El coche entró en la autopista. Gabriel se preguntó si se dirigían a Jerusalén, pero estaba demasiado cansado para preocuparse. No tardaron mucho en llegar a las montañas. El coche se llenó con el perfume de los eucaliptos y los pinos. Gabriel miró a través de la ventanilla salpicada por la lluvia e intentó recordar la última vez que había estado en su país. Había sido después de matar a Tariq al-Hourani. Había pasado un mes en un piso franco junto a las murallas de la ciudad vieja, convaleciente de una herida de bala en el pecho. Habían pasado más de tres años. Comprendió que los lazos que lo unían a este lugar eran cada vez más débiles. Se preguntó si él, como Francesco Tiepolo, moriría en Venecia y sufriría la indignidad de ser sepultado en tierra firme.
– Algo me dice que Lev y el ministro se sentirán un poco menos enojados conmigo cuando sepan lo que hay aquí dentro. -Shamron le enseñó un sobre-. Por lo que se ve has sido un chico muy aplicado durante tu breve estancia en Viena. ¿Quién es Ludwig Vogel?
Gabriel, con la cabeza apoyada en la ventanilla, se lo contó todo a Shamron.
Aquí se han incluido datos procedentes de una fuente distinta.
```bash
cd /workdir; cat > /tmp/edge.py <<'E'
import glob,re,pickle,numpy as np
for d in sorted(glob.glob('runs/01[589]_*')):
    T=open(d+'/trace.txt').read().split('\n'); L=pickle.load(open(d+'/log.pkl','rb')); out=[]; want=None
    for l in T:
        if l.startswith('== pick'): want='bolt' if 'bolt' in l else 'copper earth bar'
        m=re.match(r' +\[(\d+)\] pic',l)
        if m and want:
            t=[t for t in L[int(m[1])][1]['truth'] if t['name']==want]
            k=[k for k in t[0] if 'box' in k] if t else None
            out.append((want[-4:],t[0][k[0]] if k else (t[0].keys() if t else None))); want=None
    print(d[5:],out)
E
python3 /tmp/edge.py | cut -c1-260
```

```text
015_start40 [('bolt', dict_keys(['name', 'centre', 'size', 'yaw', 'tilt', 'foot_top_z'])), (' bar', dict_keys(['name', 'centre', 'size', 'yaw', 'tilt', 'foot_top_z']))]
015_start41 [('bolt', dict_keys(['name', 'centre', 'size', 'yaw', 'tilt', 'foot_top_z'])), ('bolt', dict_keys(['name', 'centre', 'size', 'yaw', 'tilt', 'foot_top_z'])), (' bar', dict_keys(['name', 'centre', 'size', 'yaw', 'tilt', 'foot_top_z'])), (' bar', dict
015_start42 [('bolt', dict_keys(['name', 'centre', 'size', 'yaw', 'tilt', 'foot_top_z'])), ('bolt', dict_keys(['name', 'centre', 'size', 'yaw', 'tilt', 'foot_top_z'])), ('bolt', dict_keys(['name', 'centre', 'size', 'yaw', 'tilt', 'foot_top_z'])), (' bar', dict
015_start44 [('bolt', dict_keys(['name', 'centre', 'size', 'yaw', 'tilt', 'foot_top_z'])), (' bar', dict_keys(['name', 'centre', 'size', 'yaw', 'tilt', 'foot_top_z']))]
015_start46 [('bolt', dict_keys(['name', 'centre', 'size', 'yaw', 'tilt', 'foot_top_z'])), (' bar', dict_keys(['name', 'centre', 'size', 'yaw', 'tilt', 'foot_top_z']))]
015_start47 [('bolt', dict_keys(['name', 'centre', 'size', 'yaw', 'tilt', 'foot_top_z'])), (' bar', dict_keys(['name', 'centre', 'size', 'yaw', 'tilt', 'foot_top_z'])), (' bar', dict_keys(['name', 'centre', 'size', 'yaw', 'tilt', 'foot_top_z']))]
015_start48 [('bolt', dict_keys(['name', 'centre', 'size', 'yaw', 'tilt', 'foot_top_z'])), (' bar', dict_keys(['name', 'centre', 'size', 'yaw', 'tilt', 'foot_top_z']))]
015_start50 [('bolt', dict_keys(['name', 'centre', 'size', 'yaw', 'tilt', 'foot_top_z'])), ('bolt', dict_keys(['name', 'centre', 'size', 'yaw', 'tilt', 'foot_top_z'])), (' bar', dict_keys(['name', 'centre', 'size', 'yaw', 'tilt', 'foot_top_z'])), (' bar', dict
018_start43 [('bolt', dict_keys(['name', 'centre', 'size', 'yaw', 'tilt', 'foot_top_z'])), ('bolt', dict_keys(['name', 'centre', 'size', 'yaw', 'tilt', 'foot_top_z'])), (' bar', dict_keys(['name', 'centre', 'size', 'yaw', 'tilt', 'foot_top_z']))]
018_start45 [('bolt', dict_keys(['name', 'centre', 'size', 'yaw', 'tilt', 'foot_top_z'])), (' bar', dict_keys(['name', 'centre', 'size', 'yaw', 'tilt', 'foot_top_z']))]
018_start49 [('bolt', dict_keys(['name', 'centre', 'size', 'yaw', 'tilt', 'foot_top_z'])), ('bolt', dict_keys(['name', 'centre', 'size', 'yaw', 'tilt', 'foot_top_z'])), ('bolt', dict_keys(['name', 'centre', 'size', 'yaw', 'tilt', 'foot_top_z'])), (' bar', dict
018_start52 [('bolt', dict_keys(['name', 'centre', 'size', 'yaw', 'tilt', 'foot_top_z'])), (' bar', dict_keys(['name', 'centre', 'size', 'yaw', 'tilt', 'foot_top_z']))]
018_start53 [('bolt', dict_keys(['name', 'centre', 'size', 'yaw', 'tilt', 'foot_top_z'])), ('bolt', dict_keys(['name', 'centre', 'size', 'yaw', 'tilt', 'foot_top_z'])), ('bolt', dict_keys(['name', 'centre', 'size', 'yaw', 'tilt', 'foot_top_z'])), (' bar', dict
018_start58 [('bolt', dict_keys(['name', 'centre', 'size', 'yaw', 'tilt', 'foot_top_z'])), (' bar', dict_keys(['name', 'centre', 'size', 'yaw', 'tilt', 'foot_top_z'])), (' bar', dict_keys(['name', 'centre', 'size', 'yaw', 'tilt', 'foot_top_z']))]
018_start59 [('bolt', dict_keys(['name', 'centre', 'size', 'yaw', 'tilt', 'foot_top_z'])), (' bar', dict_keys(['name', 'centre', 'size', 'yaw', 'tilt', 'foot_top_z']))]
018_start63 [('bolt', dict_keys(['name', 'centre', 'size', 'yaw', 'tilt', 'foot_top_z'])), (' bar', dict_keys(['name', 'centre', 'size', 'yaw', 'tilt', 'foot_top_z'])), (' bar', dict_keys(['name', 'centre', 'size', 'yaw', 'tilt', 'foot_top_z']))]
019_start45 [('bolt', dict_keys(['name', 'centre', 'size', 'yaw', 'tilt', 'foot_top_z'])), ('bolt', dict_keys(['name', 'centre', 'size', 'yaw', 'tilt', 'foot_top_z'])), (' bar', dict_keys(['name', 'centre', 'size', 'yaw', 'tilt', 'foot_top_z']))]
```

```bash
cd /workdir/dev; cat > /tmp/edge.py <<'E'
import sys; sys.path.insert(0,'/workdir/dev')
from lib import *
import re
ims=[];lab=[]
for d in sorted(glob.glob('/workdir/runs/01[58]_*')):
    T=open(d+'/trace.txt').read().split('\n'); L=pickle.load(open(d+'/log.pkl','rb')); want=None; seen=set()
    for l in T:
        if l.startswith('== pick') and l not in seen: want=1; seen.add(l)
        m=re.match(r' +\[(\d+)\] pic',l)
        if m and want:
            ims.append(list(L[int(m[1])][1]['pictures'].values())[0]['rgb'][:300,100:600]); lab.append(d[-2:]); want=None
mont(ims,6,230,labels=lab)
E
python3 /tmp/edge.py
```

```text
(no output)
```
Comenzó con el encuentro con Max Klein y acabó con el tenso encuentro con Manfred Kruz en la habitación del hotel. Shamron no tardó mucho en encender un cigarrillo, y aunque Gabriel no alcanzaba a vede bien el rostro en la penumbra, estaba seguro de que el viejo sonreía. Umberto Conti le había dado a Gabriel las herramientas para convertirse en un gran restaurador, pero Shamron era el responsable de su fantástica memoria.
– No me extraña que Kruz tuviera tantas prisas por echarte de Austria -comentó Shamron-. ¿Las Células Combatientes Islámicas? -Su risa no podía ser más despreciativa-. ¡Qué conveniente! El gobierno acepta la autoría y esconde el asunto debajo de la alfombra como un acto del terrorismo islámico en suelo austriaco. De esa manera el rastro no se acerca demasiado a los austriacos, ni a Vogel y Metzler, sobre todo cuando falta tan poco para las elecciones.
– ¿Qué pasa con los documentos del Staatsarchiv? Según ellos, Ludwig Vogel está limpio como una patena.
– En ese caso, ¿por qué mandó colocar una bomba en la oficina de Eli y que asesinaran a Max Klein?
– No sabemos si hizo esas cosas.
– Es verdad, aunque los hechos sugieran esa posibilidad.